Neste oitavo episódio, desejamos falar sobre estes fios da memória que se laçam e se entrelaçam no exercício de nossa escritura. Quais são este(s) gatilho(s) capaz(es) de fiar este sudário na carne nua/crua da linguagem? Em que campos de nossas percepções estas sensações afloram? Que sabor(res) ou cheiro(s) nos levarão a um poema? Que “madeleines de Proust” preparamos no “forno” de nossa memória?
Mas
como o escritor francês Marcel Proust concebe esta memória em sua famosa série
de sete romances, “Em busca do tempo perdido”? Para Proust, a apreensão da
realidade se dá de forma inconclusa e insuficiente, pois a memória involuntária
é vista como catalisadora de um tempo perdido, resgatado e ressignificado pelo
intelecto através de fragmentos temporais que nos dão uma imagem relativizada da
realidade plena:
“[...] nem tudo o que acontece me ocorre: o sino tocando em Saint
Hilarie. Muitas vezes até essa hora prematura soava duas batidas a mais que a
última, havia, portanto, uma que eu não ouvira, algo que não acontecera para
mim” (PROUST apud PEREIRA, 2014, p.
10-11).
Esta
perene dinâmica de reconstrução da memória, de caráter plural e instável e que
beira a fantasia e a invenção, trouxe-me a imagem de Penélope, a que retoma, em
sua longa espera, os fios da memória para dar forma ao manto de tessitura
caleidoscópica, incessante e complexa. E nós, mulheres escritoras do século
XXI, desta avassaladora contemporaneidade, o que temos a dizer, em primeira
pessoa, sobre nosso “fazer literário”? Sobre este exercício de intensa subjetivação,
mas, paradoxalmente, sedento de dialética, pleno de constância e inconstâncias?
Como pensar estas teias involuntárias, nas quais nos prendemos pelo fascínio
que a arte literária exerce sobre nós?
O
texto literário é o suporte para a produção destas memórias imagéticas, devido
à liberdade ficcional e polissêmica que o habita. E por que não usar a metáfora
de que o texto literário é o intérmino sudário tecido pelos fios da memória que
se (re)modelam na busca proustiana pelos instantes revisitados no rastro da
insuficiente memória involuntária do passado?
Você
é nossa/o/e convidada/o/e especial para este encontro! Venha nos fazer companhia
e enriquecer nossos diálogos através de comentários! Até logo mais!
REFERÊNCIAS:
BOSI,
Eclea. Memória e Sociedade: lembrança de
velhos. São Paulo: Cia as Letras, 2003.
PEREIRA,
Danielle Cristina Mendes. Literatura,
lugar de memória. Disponível em https://www.e-publicacoes.uerj.br/index.php/soletras/article/download/16314/12499.

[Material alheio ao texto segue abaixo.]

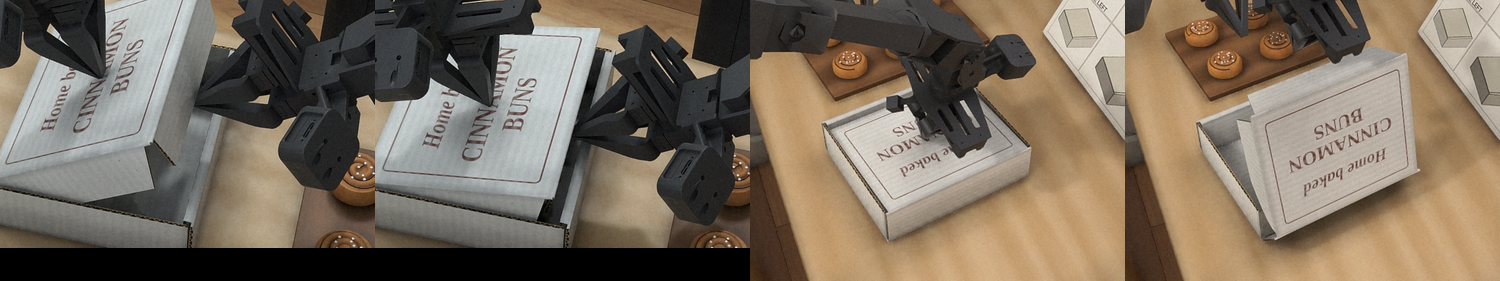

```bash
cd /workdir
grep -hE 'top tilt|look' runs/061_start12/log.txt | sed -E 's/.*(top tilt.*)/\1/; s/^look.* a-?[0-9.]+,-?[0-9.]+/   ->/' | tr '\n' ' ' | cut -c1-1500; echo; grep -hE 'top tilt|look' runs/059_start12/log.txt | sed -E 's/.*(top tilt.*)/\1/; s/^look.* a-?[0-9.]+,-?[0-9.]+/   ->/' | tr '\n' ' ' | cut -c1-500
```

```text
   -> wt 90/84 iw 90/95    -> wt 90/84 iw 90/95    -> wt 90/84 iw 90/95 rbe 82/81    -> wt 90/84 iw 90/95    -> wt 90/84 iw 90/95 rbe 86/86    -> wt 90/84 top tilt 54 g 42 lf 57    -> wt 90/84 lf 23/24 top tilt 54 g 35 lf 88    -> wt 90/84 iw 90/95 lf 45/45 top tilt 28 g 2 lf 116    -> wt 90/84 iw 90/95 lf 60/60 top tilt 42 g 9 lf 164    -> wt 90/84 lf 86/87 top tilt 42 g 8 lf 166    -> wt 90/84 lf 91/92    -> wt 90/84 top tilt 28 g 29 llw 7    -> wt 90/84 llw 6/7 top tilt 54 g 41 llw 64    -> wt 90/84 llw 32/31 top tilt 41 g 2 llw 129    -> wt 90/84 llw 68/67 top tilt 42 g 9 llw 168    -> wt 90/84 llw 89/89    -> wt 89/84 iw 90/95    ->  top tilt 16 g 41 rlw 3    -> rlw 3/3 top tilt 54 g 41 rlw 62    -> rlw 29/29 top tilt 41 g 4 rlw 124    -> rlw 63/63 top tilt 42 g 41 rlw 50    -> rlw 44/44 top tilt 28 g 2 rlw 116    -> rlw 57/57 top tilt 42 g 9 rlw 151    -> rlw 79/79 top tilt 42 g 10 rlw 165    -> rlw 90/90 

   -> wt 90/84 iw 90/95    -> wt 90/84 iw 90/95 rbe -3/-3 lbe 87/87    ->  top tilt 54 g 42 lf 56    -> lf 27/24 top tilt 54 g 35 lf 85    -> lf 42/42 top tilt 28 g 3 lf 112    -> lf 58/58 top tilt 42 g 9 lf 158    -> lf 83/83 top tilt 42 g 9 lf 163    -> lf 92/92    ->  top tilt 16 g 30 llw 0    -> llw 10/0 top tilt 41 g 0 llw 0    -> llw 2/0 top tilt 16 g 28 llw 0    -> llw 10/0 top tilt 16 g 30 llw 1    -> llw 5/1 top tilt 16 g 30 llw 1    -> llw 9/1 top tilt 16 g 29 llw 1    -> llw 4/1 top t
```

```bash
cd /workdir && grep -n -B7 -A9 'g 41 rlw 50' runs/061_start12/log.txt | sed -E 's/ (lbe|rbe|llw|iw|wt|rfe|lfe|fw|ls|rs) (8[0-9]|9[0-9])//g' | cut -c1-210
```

Acesso 7 de Janeiro de 2021.
Maravilhoso texto!!! Lembrei-me de uma fala do Mia Couto em que ele afirma que a única linguagem possível para a memória, assim como para o sonho, é a linguagem poética, porque a memória está naquele lugar entre o vivido e imaginado, entre o imanente e o etéreo recriado pelo afeto, pelo desejo, pelos nossos sentidos que, enfim, são sujeitos à ação do tempo, mas teimam em vencê-lo.
ResponderExcluirRecriar a memória pelo fazer literário é um modo de refazer a própria vida!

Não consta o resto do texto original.